If the risk-off macro impulse fades and a low-correlation regime returns, index vol would face heavier headwinds and the gauge can grind higher even without an all-clear macro signal.

Yet the dispersion trade, where investors short the index or a specific sector vol while going long vol in other sectors or single-name stocks, has yet to resume. Tuesday was telling -- crowded longs in sectors like materials, industrials and energy all lagged; the latter was particularly jarring, given higher crude should have been a tailwind for that sector. The outperformance of software, one of the most shorted sectors, since then indicates some caution to pile back into the broader trade.

If investors are reluctant to re-enter this trade due to macro shock worries, the SPX will be missing a vol selling supply and the gamma backdrop will evolve.

The current higher-vol regime only reinforces the upside resistance while making the downside more fluid.

Technically, SPX participation looks mixed near-term and there’s yet to be a broader expansion in breadth, according to MenthorQ’s MACD breadth gauge.

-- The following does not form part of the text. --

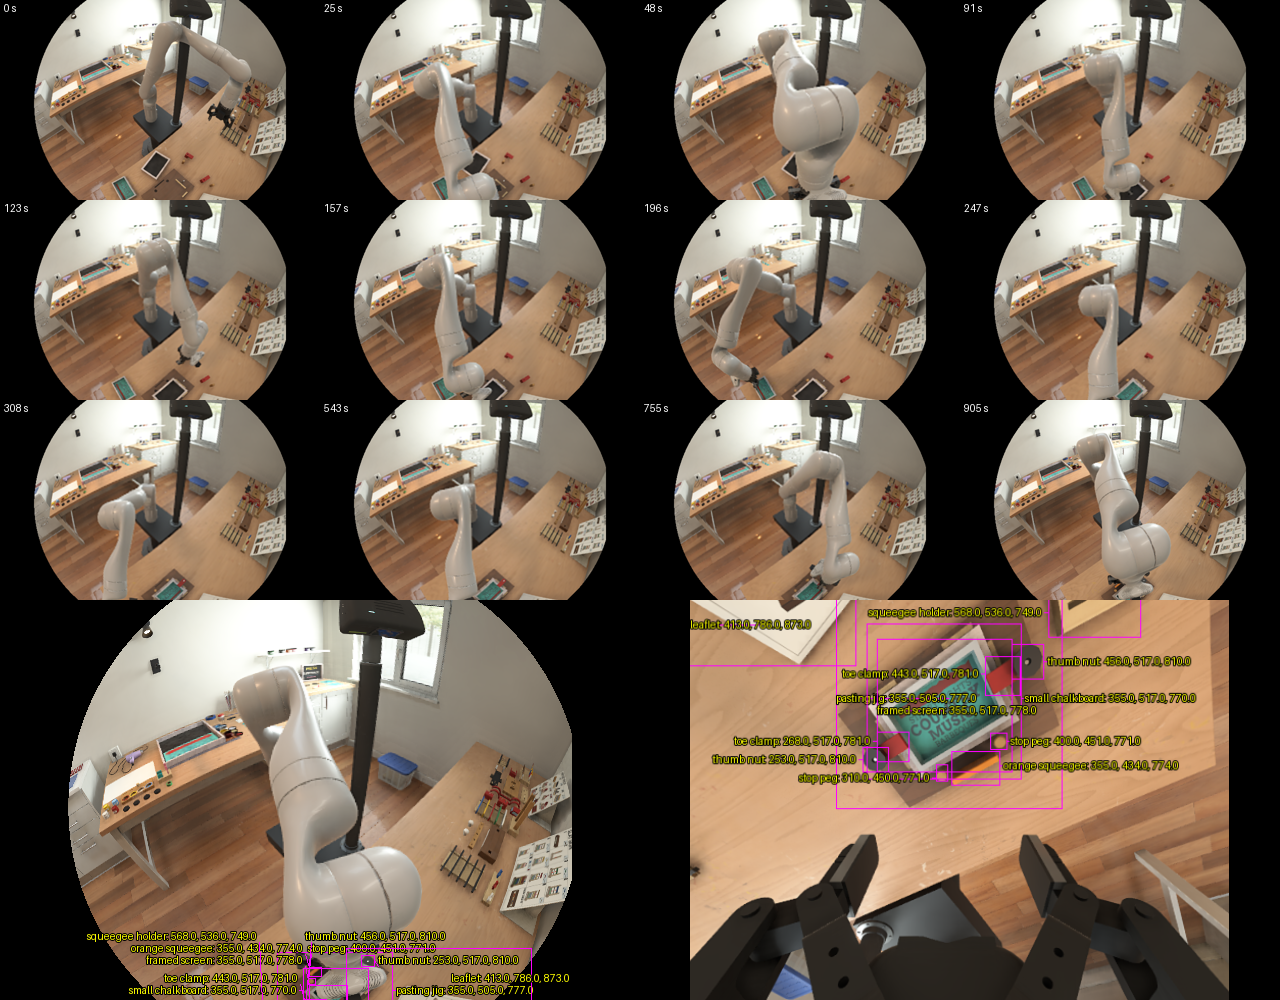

They highlight that while the index is still range-bound, single-name momentum is falling and the spread of buy signals is only moderate versus prior periods.

All this drives uncertainty for the dispersion trade.

Higher index vol could entice some to sell vol, but higher correlation means there are fewer long-vol single names that can outperform index moves.

The trade ultimately becomes a call on the duration of the Iran conflict, which is the primary reason for the higher correlation.

If markets move on due to positive developments, the re-engagement of this trade will support the SPX stabilizing back into a tighter trading range that bodes well for a move higher, while markets could again see more rotation under the surface.

Circling back, SpotGamma's lack of bullishness is due to the ongoing geopolitical conflict, and the likelihood that traders will want to watch their risk into the weekend.

They continue to hold the core view that equity volatility is unlikely to come down until there is some cooling of the Iran situation.

For now, higher oil, in the short term, screams higher vol.